Em minha experiência com Email Fraud Protection, constato constantemente que ainda é grande o número de companhias que só tomam conhecimento do uso indevido da própria marca por meio do SAC ou de portais de reclamações, ou seja, conseguem reagir aos ataques de forma reativa, depois dos consumidores já terem sido impactados.

Diante desse cenário, o DMARC apresenta-se como  solução para uma reação rápida e proativa, antes mesmo que o e-mail chegue à caixa de entrada do cliente. Dessa forma, protege-se o cliente e a própria reputação da companhia.

O dinheiro não está na rua e sim no “mundo online”

De acordo com dados fornecidos pelo Google, a taxa de conversão do phishing é de 45%, um número bem superior ao apresentado por campanhas legítimas. Essa informação fica ainda mais preocupante quando somada ao fato de que, enquanto 40% das lojas de rua estão fechando, o eCommerce registra crescimento de 35%. Em resumo, o comércio online segue como um ótimo “negócio” para os fraudadores, garantindo excelente custo-benefício.

É verdade, que a especialização dos fraudadores na elaboração da arte de mensagens de phishing tem contribuído para que as pessoas cliquem em mensagens falsas.

Mas, as marcas devem ter em mente que além de prejuízo para os clientes, o phishing gera muitos transtornos para a companhia que sofre abuso, como perda de credibilidade e trabalho de investigação para entender quem recebeu o e-mail, quem clicou, qual é o tamanho do prejuízo e qual ação reativa é necessária. A melhor forma de defender a marca é se aliar à tecnologia.

A governança e a visibilidade são a chave para o combate às fraudes por e-mail

Importantes marcas do mercado têm comprovado na prática a importância da governança, ou seja, identificar as fontes que enviam e-mails dos domínios da empresa, para poder autenticar todos os fluxos de maneira padronizada. Assim, é possível implementar o DMARC e seguir para a política de bloqueio das mensagens fraudulentas. Dessa forma, as empresas poderão confiar que estão instruindo os provedores corretamente a bloquear somente as fraudes, evitando que mensagens legítimas estejam com falhas de autenticação e sejam bloqueadas.

Além de governança e medidas de proteção contra fraudes em e-mails oriundos dos domínios que as empresas controlam, existem os processos de take down de sites maliciosos e páginas que imitam as legítimas para realizar o roubo de dados confidenciais.

Para estes casos, é essencial conhecer a extensão dos ataques, com o objetivo de planejar as medidas corretivas e a derrubada do site malicioso. Visibilidade e agilidade são essenciais para reduzir o impacto do ataque.
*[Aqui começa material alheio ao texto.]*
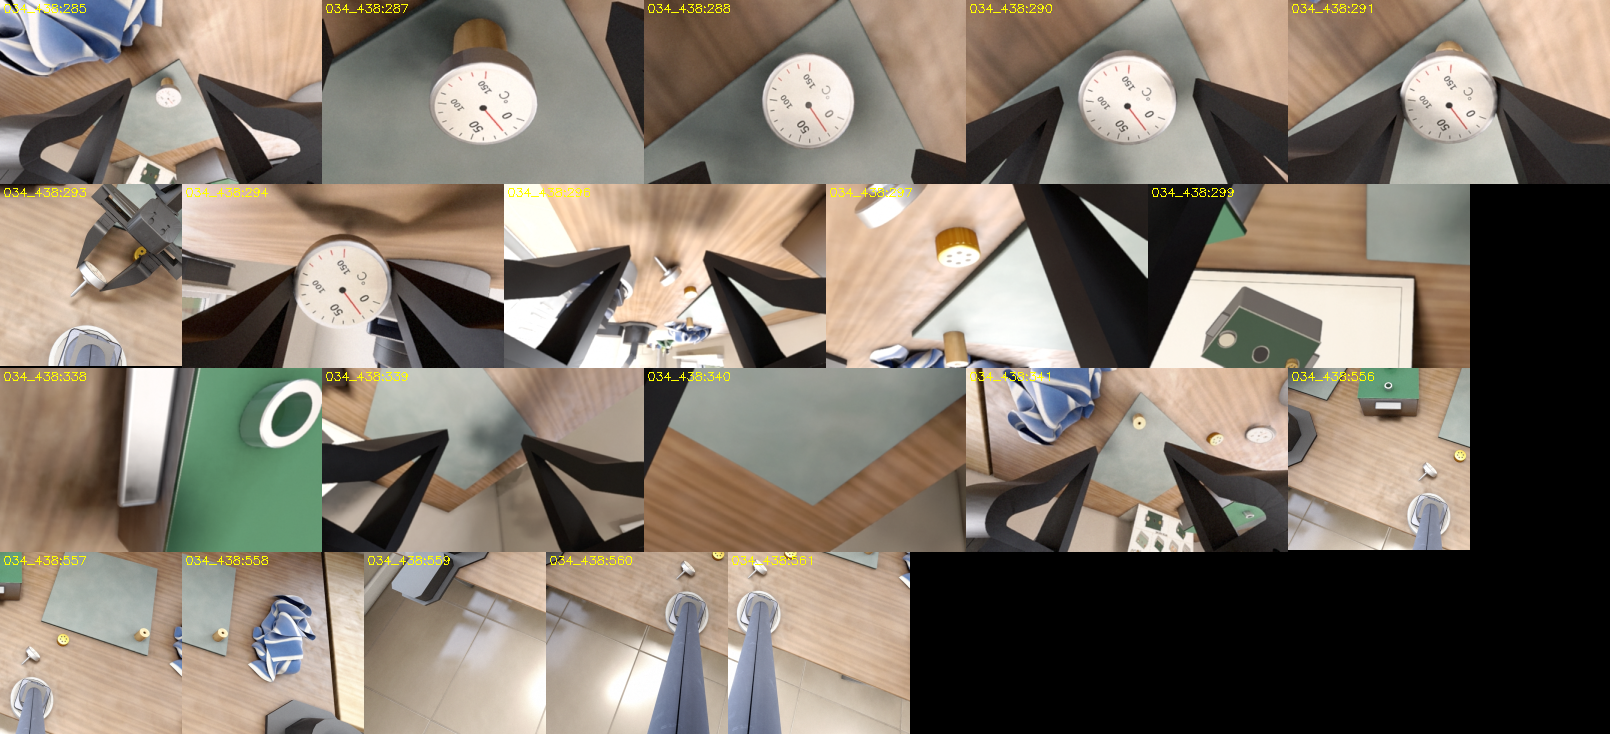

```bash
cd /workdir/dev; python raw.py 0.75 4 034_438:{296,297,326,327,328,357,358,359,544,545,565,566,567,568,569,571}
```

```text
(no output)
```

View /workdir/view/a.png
97% das pessoas não identificam um phishing

Estudos mostram que o Brasil é líder mundial em ataques de phishing e que, globalmente, a modalidade cresceu cerca de 40%, apenas em 2014. Se considerarmos somente a América Latina, veremos que o País é alvo de 39% dos ataques. Há ainda pesquisas afirmando que 97% das pessoas não conseguem distinguir uma mensagem autêntica da falsa.

A pergunta que fica é: por que as marcas resistem a adotar medidas proativas diante de dados tão expressivos e com a habilidade dos fraudadores em constante evolução? Engana-se, porém, quem julga que os prejuízos financeiros de um ataque de phishing podem lesar apenas o bolso dos clientes.
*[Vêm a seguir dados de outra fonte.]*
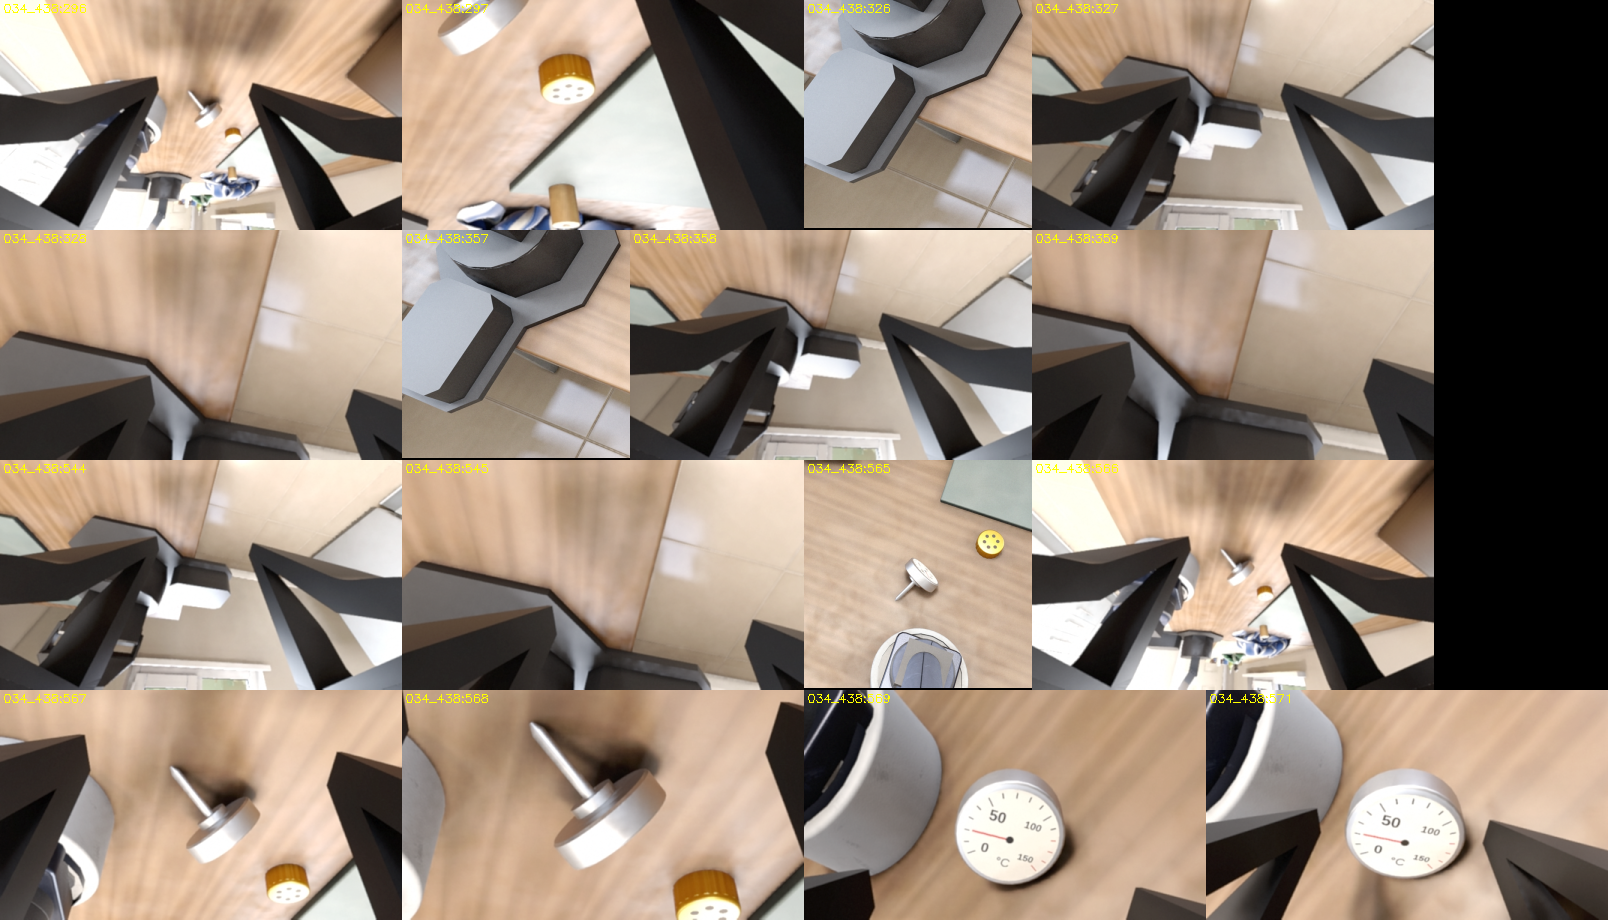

Já soube de marcas que, ao tomarem conhecimento do ataque, se comprometem a reembolsar os clientes, na tentativa de reverter uma publicidade negativa de forma rápida, além de dispensarem recursos financeiros e mão de obra na investigação reativa da causa e do alcance dos danos causados pelo ataque.
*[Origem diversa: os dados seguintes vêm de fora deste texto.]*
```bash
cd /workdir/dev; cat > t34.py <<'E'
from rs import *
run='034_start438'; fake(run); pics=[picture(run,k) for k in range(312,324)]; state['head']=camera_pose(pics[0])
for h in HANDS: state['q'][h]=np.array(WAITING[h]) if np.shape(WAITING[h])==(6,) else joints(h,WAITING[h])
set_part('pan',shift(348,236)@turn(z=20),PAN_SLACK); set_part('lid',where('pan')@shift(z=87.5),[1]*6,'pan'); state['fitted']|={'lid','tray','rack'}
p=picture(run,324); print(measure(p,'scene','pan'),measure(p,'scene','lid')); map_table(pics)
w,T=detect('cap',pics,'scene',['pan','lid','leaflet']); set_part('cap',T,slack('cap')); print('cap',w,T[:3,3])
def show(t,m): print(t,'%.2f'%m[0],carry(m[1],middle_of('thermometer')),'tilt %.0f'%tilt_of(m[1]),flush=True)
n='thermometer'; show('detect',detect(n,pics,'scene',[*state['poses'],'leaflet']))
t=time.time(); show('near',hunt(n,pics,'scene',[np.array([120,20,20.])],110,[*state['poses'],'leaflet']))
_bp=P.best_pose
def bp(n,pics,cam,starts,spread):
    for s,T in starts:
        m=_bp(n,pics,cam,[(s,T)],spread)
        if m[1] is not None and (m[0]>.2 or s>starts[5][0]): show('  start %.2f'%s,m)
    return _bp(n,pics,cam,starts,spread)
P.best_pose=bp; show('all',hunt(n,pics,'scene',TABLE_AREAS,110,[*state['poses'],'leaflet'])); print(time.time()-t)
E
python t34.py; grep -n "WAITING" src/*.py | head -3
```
E os prejuízos não param por aí. Como consequência pela falta de uma proteção proativa das companhias, a tendência é que os clientes vítimas de fraude deixem de interagir com a marca, por simples medo. O DMARC não garante o bloqueio total de todas as mensagens fraudulentas, mas sim uma evolução significativa no monitoramento e proteção da sua marca e, como consequência, lapidando o relacionamento com o cliente.

Com estas novas tecnologias é possível controlar o problema reduzindo a dependência de educar o usuário final, pois os e-mails de fraude que utilizam domínios pertencentes às empresas podem ser bloqueados e nem chegarão aos consumidores; e quando chegam às caixas de entrada usando domínios falsos (que imitam os legítimos), é possível desativar os sites fraudulentos com maior rapidez.